Gender identity is not a matter of belief - it is a matter of observation. The cloacal exstrophy boys didn't need a complex analysis of current thinking in the neuroscience of brain sex - they simply observed that they felt male despite no physical or social evidence to support that observation.
"so gender critical people are never 'cis',"
Most gender critical people appear to be agender, and are therefore not the "c word" which I am not allowed to use.

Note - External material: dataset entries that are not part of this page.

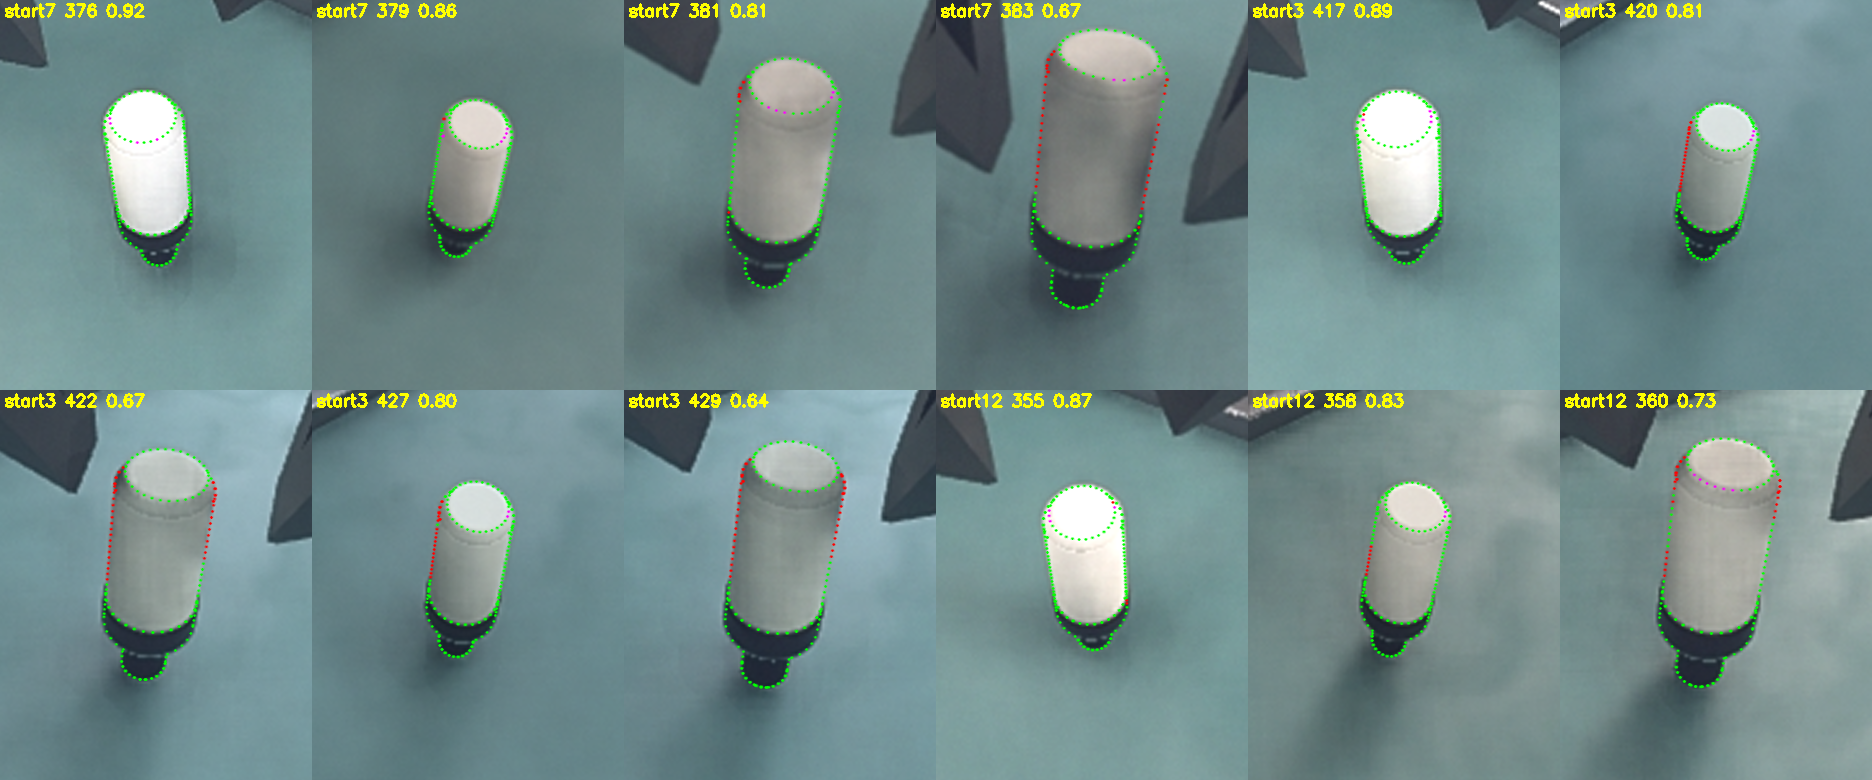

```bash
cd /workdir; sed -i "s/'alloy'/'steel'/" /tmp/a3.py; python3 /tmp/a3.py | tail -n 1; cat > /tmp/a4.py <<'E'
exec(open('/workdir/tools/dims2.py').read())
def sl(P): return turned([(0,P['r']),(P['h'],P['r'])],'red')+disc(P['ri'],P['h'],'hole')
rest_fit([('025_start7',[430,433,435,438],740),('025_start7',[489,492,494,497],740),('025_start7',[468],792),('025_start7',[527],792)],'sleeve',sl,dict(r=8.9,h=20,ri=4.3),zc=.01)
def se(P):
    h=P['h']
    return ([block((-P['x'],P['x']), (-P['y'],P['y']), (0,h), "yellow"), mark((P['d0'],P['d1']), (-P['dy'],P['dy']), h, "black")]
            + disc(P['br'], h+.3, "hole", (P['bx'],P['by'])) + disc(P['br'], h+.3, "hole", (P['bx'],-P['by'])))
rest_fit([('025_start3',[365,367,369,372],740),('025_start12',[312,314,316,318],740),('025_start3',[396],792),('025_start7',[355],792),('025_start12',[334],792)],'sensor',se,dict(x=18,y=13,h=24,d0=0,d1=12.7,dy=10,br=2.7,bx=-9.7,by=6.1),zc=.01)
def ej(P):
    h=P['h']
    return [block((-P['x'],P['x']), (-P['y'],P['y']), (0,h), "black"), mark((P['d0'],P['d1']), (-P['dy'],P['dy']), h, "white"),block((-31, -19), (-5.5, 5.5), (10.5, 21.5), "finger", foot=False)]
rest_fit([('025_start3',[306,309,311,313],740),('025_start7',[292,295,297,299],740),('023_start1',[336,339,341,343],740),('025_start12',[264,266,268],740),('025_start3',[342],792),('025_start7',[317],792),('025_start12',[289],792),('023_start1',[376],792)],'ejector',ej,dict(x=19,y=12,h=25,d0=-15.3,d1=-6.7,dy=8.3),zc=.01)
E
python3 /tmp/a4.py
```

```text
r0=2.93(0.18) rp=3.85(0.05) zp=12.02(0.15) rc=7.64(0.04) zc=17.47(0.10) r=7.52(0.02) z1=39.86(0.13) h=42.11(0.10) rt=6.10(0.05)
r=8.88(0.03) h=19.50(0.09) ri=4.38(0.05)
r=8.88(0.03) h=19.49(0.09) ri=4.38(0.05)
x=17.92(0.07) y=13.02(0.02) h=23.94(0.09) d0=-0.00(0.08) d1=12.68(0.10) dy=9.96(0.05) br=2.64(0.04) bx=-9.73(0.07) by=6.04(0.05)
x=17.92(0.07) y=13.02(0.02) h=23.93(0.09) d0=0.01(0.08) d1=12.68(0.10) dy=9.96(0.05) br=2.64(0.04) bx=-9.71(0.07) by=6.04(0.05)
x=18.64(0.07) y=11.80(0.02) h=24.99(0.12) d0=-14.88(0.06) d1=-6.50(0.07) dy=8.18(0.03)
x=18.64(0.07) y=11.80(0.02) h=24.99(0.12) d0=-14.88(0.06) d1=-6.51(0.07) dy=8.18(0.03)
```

So that leaves the question of how trans people occur. Evidence at the moment is pointing quite strongly to genetics:
www.abstractsonline.com/pp8/#!/4592/presentation/578abstract
And here's an interesting one. As I am sure you know, CAIS people are born with vaginas (and sometimes wombs) despite XY chromosomes. So we know that it is possible for an XY foetus to develop a typically female physical characteristic. Some CAIS people seem to have an issue with the AR gene:
en.wikipedia.org/wiki/Androgen_insensitivity_syndrome#AR_mutations
It's not the only cause, and it's not a simple cause, but interestingly, trans women have also been found to have anomalies on this gene:
www.cakeworld.info/transsexualism/what-is/transsexual-genes
Of course, that's not the last word, and I am not suggesting the question is solved, it's merely one example of one possible cause for a person's gender identity not matching the sex they were assigned at birth. We will see how the science progresses, but so far, none of it seems to be moving away from the observation that there is something biological going on behind gender identity.